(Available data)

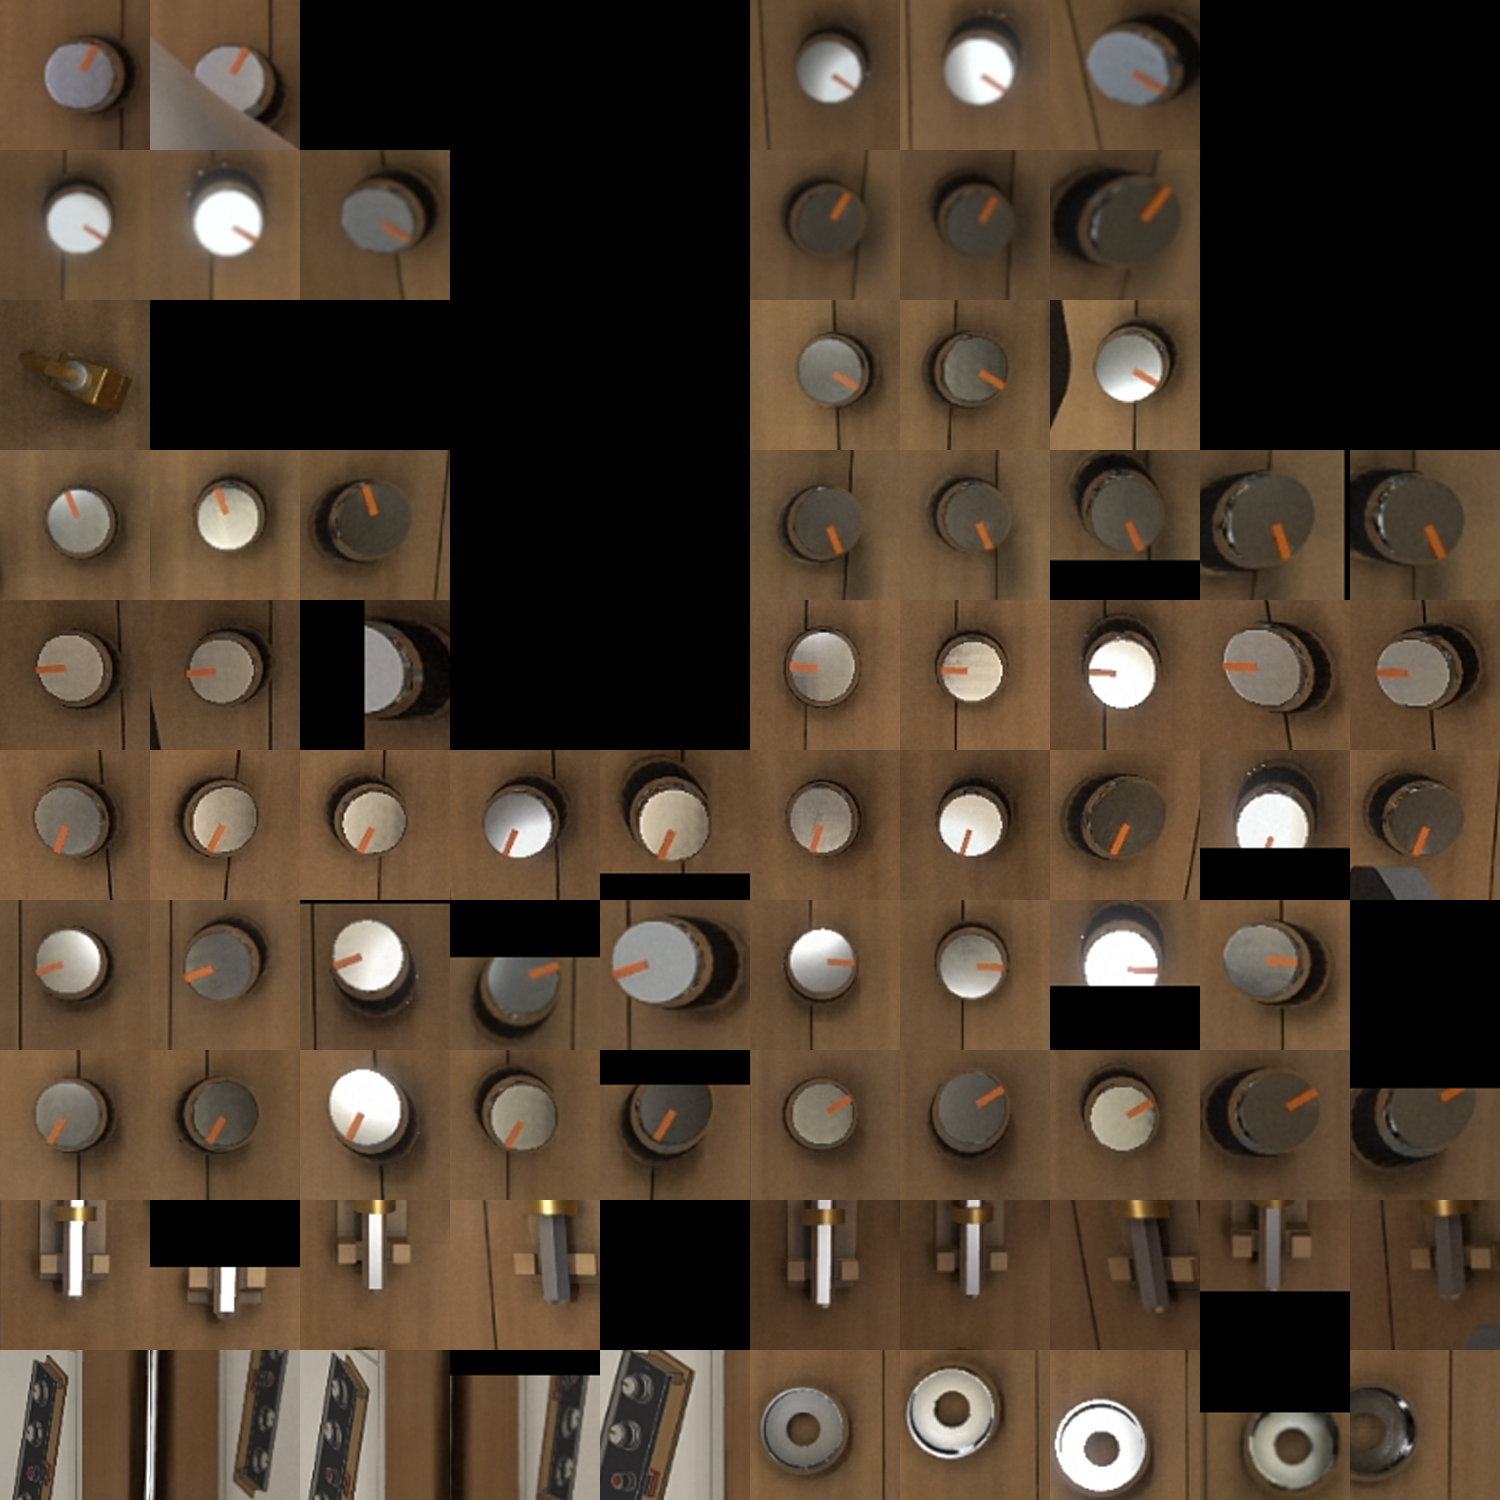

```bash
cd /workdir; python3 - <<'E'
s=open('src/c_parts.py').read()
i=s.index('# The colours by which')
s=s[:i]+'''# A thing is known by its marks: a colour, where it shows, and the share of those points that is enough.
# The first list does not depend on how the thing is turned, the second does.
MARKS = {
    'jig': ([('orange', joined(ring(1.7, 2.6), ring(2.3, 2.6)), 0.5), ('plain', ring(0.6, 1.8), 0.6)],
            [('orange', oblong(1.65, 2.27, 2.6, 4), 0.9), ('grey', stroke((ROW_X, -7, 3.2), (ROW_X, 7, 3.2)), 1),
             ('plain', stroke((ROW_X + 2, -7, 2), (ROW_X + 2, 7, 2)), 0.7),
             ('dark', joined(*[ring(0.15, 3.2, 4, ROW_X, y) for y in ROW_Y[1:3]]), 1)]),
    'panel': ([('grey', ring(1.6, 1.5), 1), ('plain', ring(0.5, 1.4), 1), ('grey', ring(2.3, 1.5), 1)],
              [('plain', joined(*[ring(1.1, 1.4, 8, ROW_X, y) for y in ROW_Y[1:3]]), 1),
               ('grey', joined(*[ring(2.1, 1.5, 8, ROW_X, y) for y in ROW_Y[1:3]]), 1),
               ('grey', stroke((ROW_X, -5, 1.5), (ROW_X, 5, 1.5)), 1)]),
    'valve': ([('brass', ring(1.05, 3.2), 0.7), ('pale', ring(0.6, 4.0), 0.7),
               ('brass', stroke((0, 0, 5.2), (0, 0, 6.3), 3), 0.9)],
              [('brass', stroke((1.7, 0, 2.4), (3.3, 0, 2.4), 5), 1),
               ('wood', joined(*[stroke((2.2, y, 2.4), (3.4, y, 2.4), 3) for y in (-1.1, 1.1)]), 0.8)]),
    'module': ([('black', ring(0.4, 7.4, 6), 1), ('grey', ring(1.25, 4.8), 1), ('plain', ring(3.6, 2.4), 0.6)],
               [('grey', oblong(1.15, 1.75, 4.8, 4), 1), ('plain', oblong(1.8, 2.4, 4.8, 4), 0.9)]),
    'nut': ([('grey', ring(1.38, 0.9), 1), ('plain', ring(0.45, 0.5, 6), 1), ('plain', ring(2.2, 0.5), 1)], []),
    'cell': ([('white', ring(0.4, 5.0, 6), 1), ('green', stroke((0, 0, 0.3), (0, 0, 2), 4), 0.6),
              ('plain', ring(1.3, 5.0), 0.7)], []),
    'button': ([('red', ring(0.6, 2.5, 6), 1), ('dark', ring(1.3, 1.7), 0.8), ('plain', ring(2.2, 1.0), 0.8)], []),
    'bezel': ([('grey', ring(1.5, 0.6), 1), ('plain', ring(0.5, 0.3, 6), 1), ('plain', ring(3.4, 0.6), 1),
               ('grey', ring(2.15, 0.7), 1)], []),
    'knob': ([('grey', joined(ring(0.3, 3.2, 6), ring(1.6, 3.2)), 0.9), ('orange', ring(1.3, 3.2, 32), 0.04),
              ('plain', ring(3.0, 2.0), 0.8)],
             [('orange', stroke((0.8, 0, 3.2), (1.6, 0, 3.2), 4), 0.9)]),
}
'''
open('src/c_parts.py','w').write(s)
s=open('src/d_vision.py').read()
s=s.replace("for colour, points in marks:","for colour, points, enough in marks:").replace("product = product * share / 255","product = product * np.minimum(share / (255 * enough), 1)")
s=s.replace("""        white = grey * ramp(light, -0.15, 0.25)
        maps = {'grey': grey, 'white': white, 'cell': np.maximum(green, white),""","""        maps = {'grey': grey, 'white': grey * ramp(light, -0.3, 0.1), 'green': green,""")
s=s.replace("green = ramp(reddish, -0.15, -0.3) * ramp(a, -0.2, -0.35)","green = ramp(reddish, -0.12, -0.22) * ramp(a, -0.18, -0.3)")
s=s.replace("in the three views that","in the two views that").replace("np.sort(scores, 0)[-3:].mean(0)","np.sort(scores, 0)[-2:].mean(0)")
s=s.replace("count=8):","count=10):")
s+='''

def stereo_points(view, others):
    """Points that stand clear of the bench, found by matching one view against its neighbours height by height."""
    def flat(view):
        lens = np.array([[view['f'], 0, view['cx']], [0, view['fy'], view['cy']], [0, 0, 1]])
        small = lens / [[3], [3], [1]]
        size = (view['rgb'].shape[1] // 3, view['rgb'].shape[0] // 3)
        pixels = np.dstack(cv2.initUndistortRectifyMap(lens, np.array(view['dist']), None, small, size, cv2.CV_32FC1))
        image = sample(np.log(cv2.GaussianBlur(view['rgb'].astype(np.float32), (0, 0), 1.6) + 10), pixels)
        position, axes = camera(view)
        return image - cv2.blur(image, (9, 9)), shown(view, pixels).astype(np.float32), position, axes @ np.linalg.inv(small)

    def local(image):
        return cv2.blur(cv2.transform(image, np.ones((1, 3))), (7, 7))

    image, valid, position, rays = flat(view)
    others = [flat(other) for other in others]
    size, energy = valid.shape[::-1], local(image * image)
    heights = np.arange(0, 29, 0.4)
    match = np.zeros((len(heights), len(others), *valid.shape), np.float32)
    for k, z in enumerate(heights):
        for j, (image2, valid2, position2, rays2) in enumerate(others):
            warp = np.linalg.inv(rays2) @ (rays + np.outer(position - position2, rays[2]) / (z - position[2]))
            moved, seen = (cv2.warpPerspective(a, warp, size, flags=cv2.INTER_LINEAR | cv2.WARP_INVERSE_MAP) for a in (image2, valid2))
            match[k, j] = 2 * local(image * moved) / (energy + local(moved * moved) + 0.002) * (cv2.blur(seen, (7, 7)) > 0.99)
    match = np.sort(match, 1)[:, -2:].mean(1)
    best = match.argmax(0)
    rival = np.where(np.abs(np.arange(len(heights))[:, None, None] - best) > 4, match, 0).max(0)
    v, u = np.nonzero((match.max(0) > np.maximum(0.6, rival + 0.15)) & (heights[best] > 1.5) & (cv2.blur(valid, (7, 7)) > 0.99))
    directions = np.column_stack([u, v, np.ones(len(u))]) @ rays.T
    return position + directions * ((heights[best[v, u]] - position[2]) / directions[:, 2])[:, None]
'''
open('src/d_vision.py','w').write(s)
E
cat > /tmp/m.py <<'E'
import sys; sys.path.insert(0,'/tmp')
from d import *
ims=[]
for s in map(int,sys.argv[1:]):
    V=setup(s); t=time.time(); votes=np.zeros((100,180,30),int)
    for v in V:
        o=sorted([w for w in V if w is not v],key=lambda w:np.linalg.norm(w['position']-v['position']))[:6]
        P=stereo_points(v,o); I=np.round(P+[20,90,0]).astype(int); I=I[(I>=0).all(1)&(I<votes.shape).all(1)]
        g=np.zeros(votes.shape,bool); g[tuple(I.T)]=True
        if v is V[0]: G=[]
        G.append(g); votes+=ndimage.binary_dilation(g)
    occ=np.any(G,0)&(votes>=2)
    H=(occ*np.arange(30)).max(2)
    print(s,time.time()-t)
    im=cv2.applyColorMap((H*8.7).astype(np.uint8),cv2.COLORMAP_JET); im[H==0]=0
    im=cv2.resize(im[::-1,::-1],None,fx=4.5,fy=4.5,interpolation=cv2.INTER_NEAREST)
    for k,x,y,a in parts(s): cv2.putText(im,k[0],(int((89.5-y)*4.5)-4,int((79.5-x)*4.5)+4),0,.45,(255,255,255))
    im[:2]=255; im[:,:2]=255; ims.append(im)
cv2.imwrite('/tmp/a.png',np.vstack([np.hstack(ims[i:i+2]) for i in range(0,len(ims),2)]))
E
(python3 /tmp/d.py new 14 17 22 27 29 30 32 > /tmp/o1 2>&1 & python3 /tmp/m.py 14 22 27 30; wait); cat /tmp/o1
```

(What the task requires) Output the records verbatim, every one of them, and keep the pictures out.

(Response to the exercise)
```bash
cd /workdir; python3 - <<'E'
s=open('src/c_parts.py').read()
i=s.index('# The colours by which')
s=s[:i]+'''# A thing is known by its marks: a colour, where it shows, and the share of those points that is enough.
# The first list does not depend on how the thing is turned, the second does.
MARKS = {
    'jig': ([('orange', joined(ring(1.7, 2.6), ring(2.3, 2.6)), 0.5), ('plain', ring(0.6, 1.8), 0.6)],
            [('orange', oblong(1.65, 2.27, 2.6, 4), 0.9), ('grey', stroke((ROW_X, -7, 3.2), (ROW_X, 7, 3.2)), 1),
             ('plain', stroke((ROW_X + 2, -7, 2), (ROW_X + 2, 7, 2)), 0.7),
             ('dark', joined(*[ring(0.15, 3.2, 4, ROW_X, y) for y in ROW_Y[1:3]]), 1)]),
    'panel': ([('grey', ring(1.6, 1.5), 1), ('plain', ring(0.5, 1.4), 1), ('grey', ring(2.3, 1.5), 1)],
              [('plain', joined(*[ring(1.1, 1.4, 8, ROW_X, y) for y in ROW_Y[1:3]]), 1),
               ('grey', joined(*[ring(2.1, 1.5, 8, ROW_X, y) for y in ROW_Y[1:3]]), 1),
               ('grey', stroke((ROW_X, -5, 1.5), (ROW_X, 5, 1.5)), 1)]),
    'valve': ([('brass', ring(1.05, 3.2), 0.7), ('pale', ring(0.6, 4.0), 0.7),
               ('brass', stroke((0, 0, 5.2), (0, 0, 6.3), 3), 0.9)],
              [('brass', stroke((1.7, 0, 2.4), (3.3, 0, 2.4), 5), 1),
               ('wood', joined(*[stroke((2.2, y, 2.4), (3.4, y, 2.4), 3) for y in (-1.1, 1.1)]), 0.8)]),
    'module': ([('black', ring(0.4, 7.4, 6), 1), ('grey', ring(1.25, 4.8), 1), ('plain', ring(3.6, 2.4), 0.6)],
               [('grey', oblong(1.15, 1.75, 4.8, 4), 1), ('plain', oblong(1.8, 2.4, 4.8, 4), 0.9)]),
    'nut': ([('grey', ring(1.38, 0.9), 1), ('plain', ring(0.45, 0.5, 6), 1), ('plain', ring(2.2, 0.5), 1)], []),
    'cell': ([('white', ring(0.4, 5.0, 6), 1), ('green', stroke((0, 0, 0.3), (0, 0, 2), 4), 0.6),
              ('plain', ring(1.3, 5.0), 0.7)], []),
    'button': ([('red', ring(0.6, 2.5, 6), 1), ('dark', ring(1.3, 1.7), 0.8), ('plain', ring(2.2, 1.0), 0.8)], []),
    'bezel': ([('grey', ring(1.5, 0.6), 1), ('plain', ring(0.5, 0.3, 6), 1), ('plain', ring(3.4, 0.6), 1),
               ('grey', ring(2.15, 0.7), 1)], []),
    'knob': ([('grey', joined(ring(0.3, 3.2, 6), ring(1.6, 3.2)), 0.9), ('orange', ring(1.3, 3.2, 32), 0.04),
              ('plain', ring(3.0, 2.0), 0.8)],
             [('orange', stroke((0.8, 0, 3.2), (1.6, 0, 3.2), 4), 0.9)]),
}
'''
open('src/c_parts.py','w').write(s)
s=open('src/d_vision.py').read()
s=s.replace("for colour, points in marks:","for colour, points, enough in marks:").replace("product = product * share / 255","product = product * np.minimum(share / (255 * enough), 1)")
s=s.replace("""        white = grey * ramp(light, -0.15, 0.25)
        maps = {'grey': grey, 'white': white, 'cell': np.maximum(green, white),""","""        maps = {'grey': grey, 'white': grey * ramp(light, -0.3, 0.1), 'green': green,""")
s=s.replace("green = ramp(reddish, -0.15, -0.3) * ramp(a, -0.2, -0.35)","green = ramp(reddish, -0.12, -0.22) * ramp(a, -0.18, -0.3)")
s=s.replace("in the three views that","in the two views that").replace("np.sort(scores, 0)[-3:].mean(0)","np.sort(scores, 0)[-2:].mean(0)")
s=s.replace("count=8):","count=10):")
s+='''

def stereo_points(view, others):
    """Points that stand clear of the bench, found by matching one view against its neighbours height by height."""
    def flat(view):
        lens = np.array([[view['f'], 0, view['cx']], [0, view['fy'], view['cy']], [0, 0, 1]])
        small = lens / [[3], [3], [1]]
        size = (view['rgb'].shape[1] // 3, view['rgb'].shape[0] // 3)
        pixels = np.dstack(cv2.initUndistortRectifyMap(lens, np.array(view['dist']), None, small, size, cv2.CV_32FC1))
        image = sample(np.log(cv2.GaussianBlur(view['rgb'].astype(np.float32), (0, 0), 1.6) + 10), pixels)
        position, axes = camera(view)
        return image - cv2.blur(image, (9, 9)), shown(view, pixels).astype(np.float32), position, axes @ np.linalg.inv(small)

    def local(image):
        return cv2.blur(cv2.transform(image, np.ones((1, 3))), (7, 7))

    image, valid, position, rays = flat(view)
    others = [flat(other) for other in others]
    size, energy = valid.shape[::-1], local(image * image)
    heights = np.arange(0, 29, 0.4)
    match = np.zeros((len(heights), len(others), *valid.shape), np.float32)
    for k, z in enumerate(heights):
        for j, (image2, valid2, position2, rays2) in enumerate(others):
            warp = np.linalg.inv(rays2) @ (rays + np.outer(position - position2, rays[2]) / (z - position[2]))
            moved, seen = (cv2.warpPerspective(a, warp, size, flags=cv2.INTER_LINEAR | cv2.WARP_INVERSE_MAP) for a in (image2, valid2))
            match[k, j] = 2 * local(image * moved) / (energy + local(moved * moved) + 0.002) * (cv2.blur(seen, (7, 7)) > 0.99)
    match = np.sort(match, 1)[:, -2:].mean(1)
    best = match.argmax(0)
    rival = np.where(np.abs(np.arange(len(heights))[:, None, None] - best) > 4, match, 0).max(0)
    v, u = np.nonzero((match.max(0) > np.maximum(0.6, rival + 0.15)) & (heights[best] > 1.5) & (cv2.blur(valid, (7, 7)) > 0.99))
    directions = np.column_stack([u, v, np.ones(len(u))]) @ rays.T
    return position + directions * ((heights[best[v, u]] - position[2]) / directions[:, 2])[:, None]
'''
open('src/d_vision.py','w').write(s)
E
cat > /tmp/m.py <<'E'
import sys; sys.path.insert(0,'/tmp')
from d import *
ims=[]
for s in map(int,sys.argv[1:]):
    V=setup(s); t=time.time(); votes=np.zeros((100,180,30),int)
    for v in V:
        o=sorted([w for w in V if w is not v],key=lambda w:np.linalg.norm(w['position']-v['position']))[:6]
        P=stereo_points(v,o); I=np.round(P+[20,90,0]).astype(int); I=I[(I>=0).all(1)&(I<votes.shape).all(1)]
        g=np.zeros(votes.shape,bool); g[tuple(I.T)]=True
        if v is V[0]: G=[]
        G.append(g); votes+=ndimage.binary_dilation(g)
    occ=np.any(G,0)&(votes>=2)
    H=(occ*np.arange(30)).max(2)
    print(s,time.time()-t)
    im=cv2.applyColorMap((H*8.7).astype(np.uint8),cv2.COLORMAP_JET); im[H==0]=0
    im=cv2.resize(im[::-1,::-1],None,fx=4.5,fy=4.5,interpolation=cv2.INTER_NEAREST)
    for k,x,y,a in parts(s): cv2.putText(im,k[0],(int((89.5-y)*4.5)-4,int((79.5-x)*4.5)+4),0,.45,(255,255,255))
    im[:2]=255; im[:,:2]=255; ims.append(im)
cv2.imwrite('/tmp/a.png',np.vstack([np.hstack(ims[i:i+2]) for i in range(0,len(ims),2)]))
E
(python3 /tmp/d.py new 14 17 22 27 29 30 32 > /tmp/o1 2>&1 & python3 /tmp/m.py 14 22 27 30; wait); cat /tmp/o1
```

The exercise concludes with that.